An interconnected towing vehicle and frog are disclosed in United
Kingdom Patent No. 2,085,825 published May 6, 1982, and owned by
the British Railways Board. The frog is connected to and driven by
the towing vehicle in a "lost motion" linkage. The lost motion
technique provides; intermittent movement of the frog while the
towing vehicle moves continually, thereby establishing a rest
period during which the gravity sensing inclinometers settle prior
to each measurement. To work the track, the towing vehicle and frog
traverse the track in a first pass; the data is analyzed; and then
the maintenance vehicle makes a separate pass over the track.

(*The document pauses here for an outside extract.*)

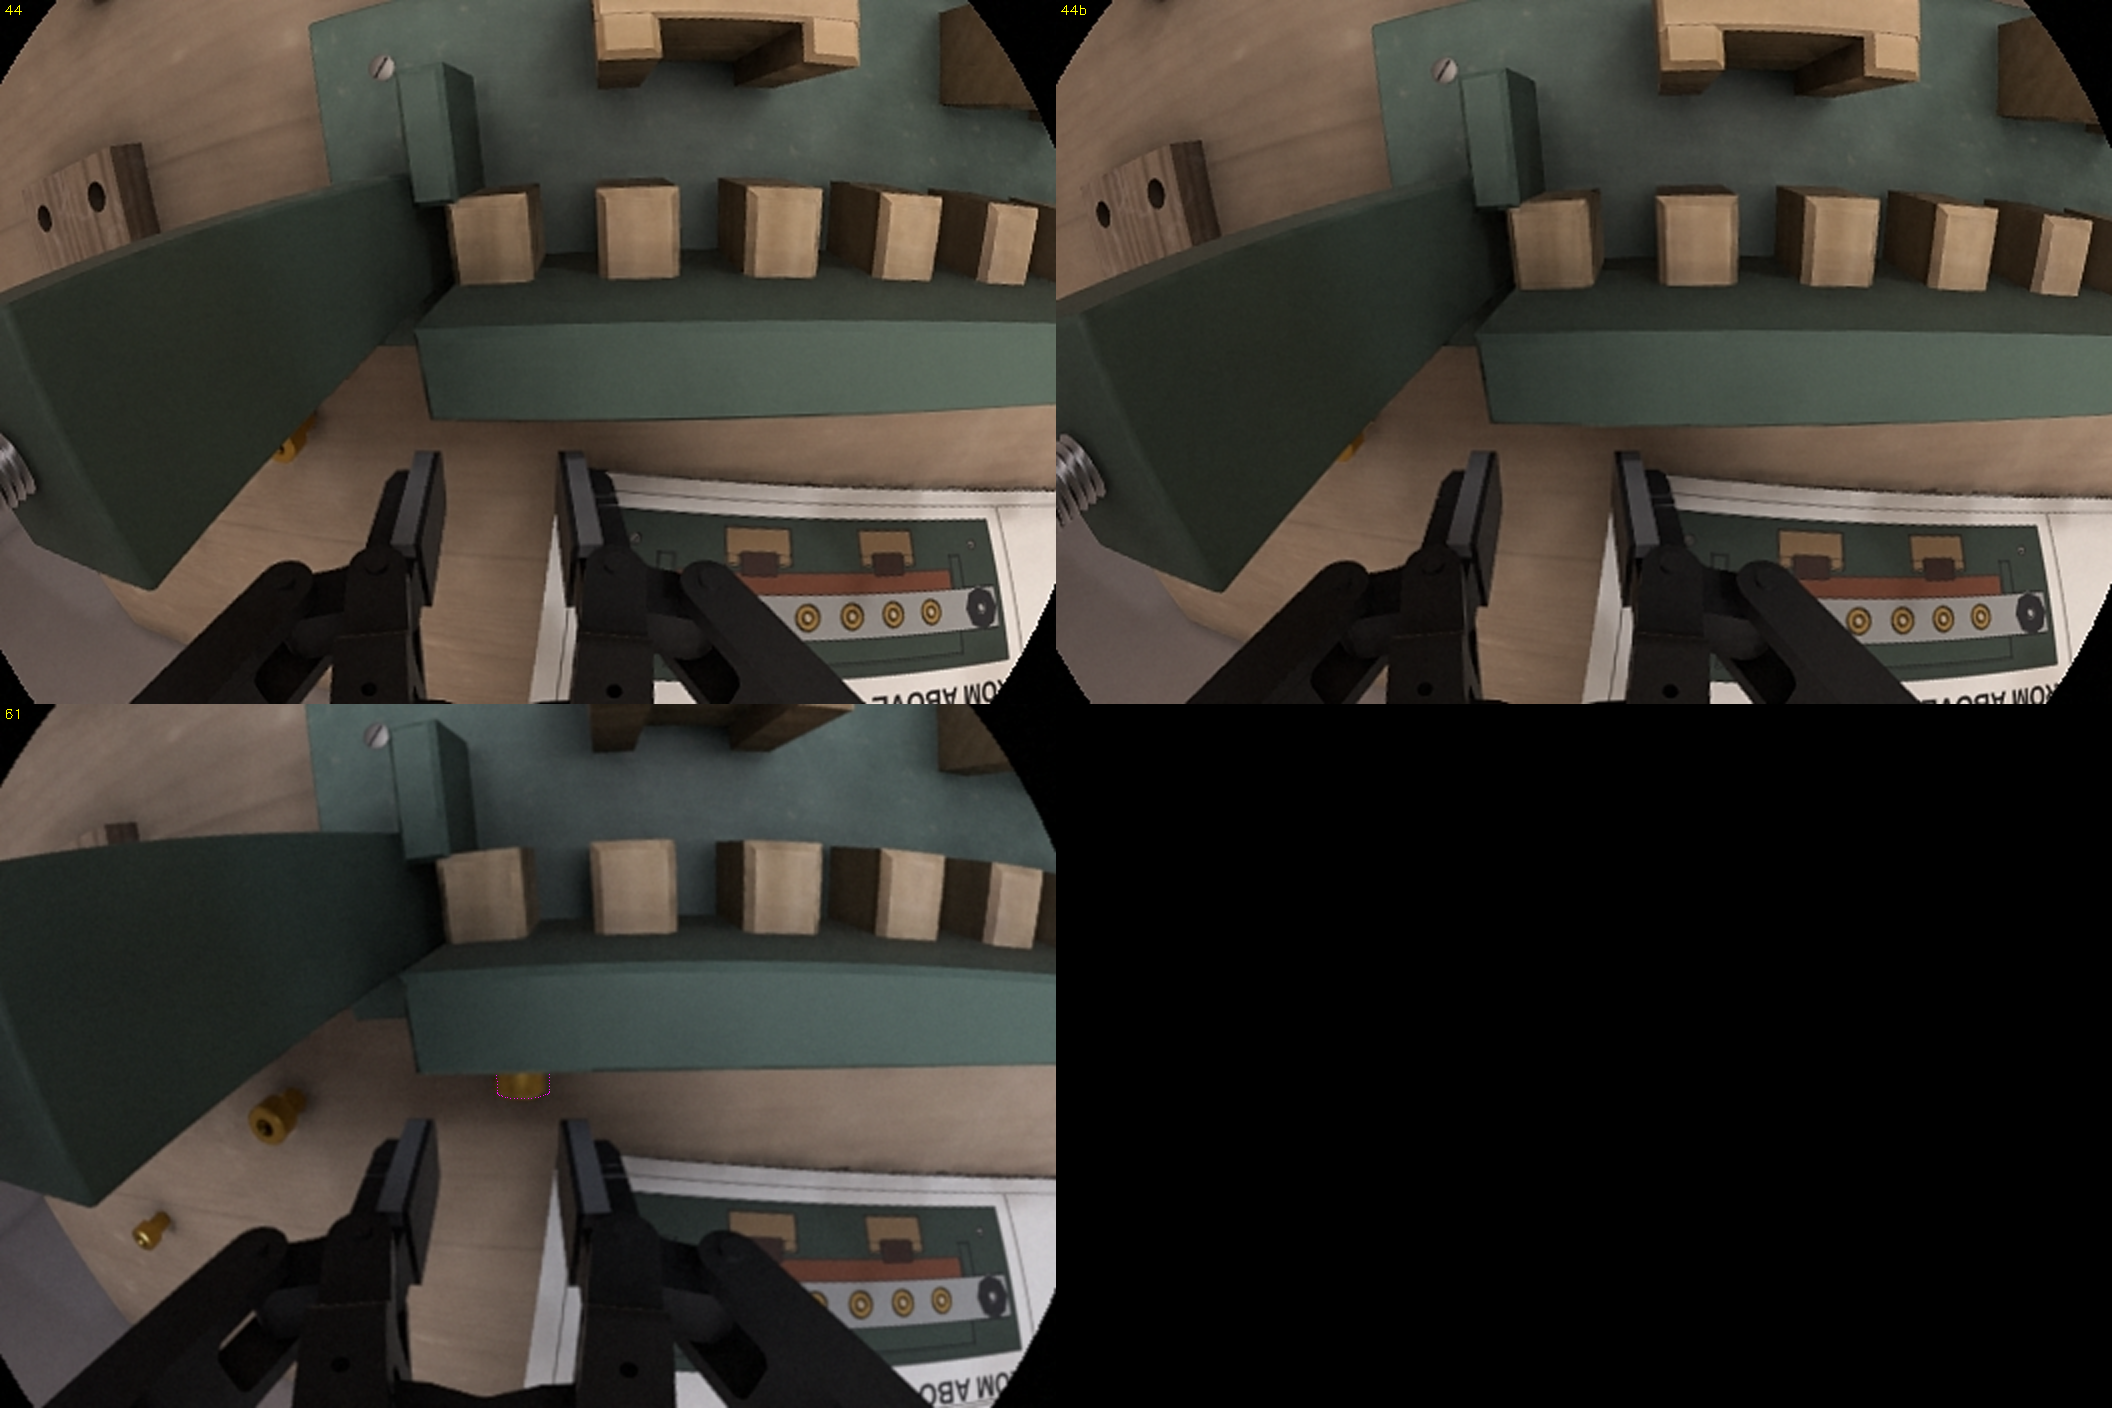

In addition, like the chord type measuring system, frog type
measuring systems are subject to a variety of failures that may
lead to inaccurate profile reconstruction.
SUMMARY OF THE INVENTION
The present invention provides a maintenance vehicle and associated
methods for measuring the level of the railroad track wherein the
level is measured by two independent systems whose outputs may be
cross-verified to improve accuracy. The present invention also
provides for a method for measuring and maintaining the track in a
single pass.
The maintenance vehicle includes tamping, stoneblowing, or other
maintenance equipment mounted on a superstructure adapted to travel
on a railroad track. A frog is mounted to the maintenance vehicle.
As the maintenance vehicle travels along the railroad track, it
routinely and periodically stops at each tie or each multiple of
ties to perform the maintenance function (e.g. tamping or
stoneblowing). The stopping period associated with performance of
the maintenance function provides settling time, or a rest period,
during which the inclinometers on the frog settle.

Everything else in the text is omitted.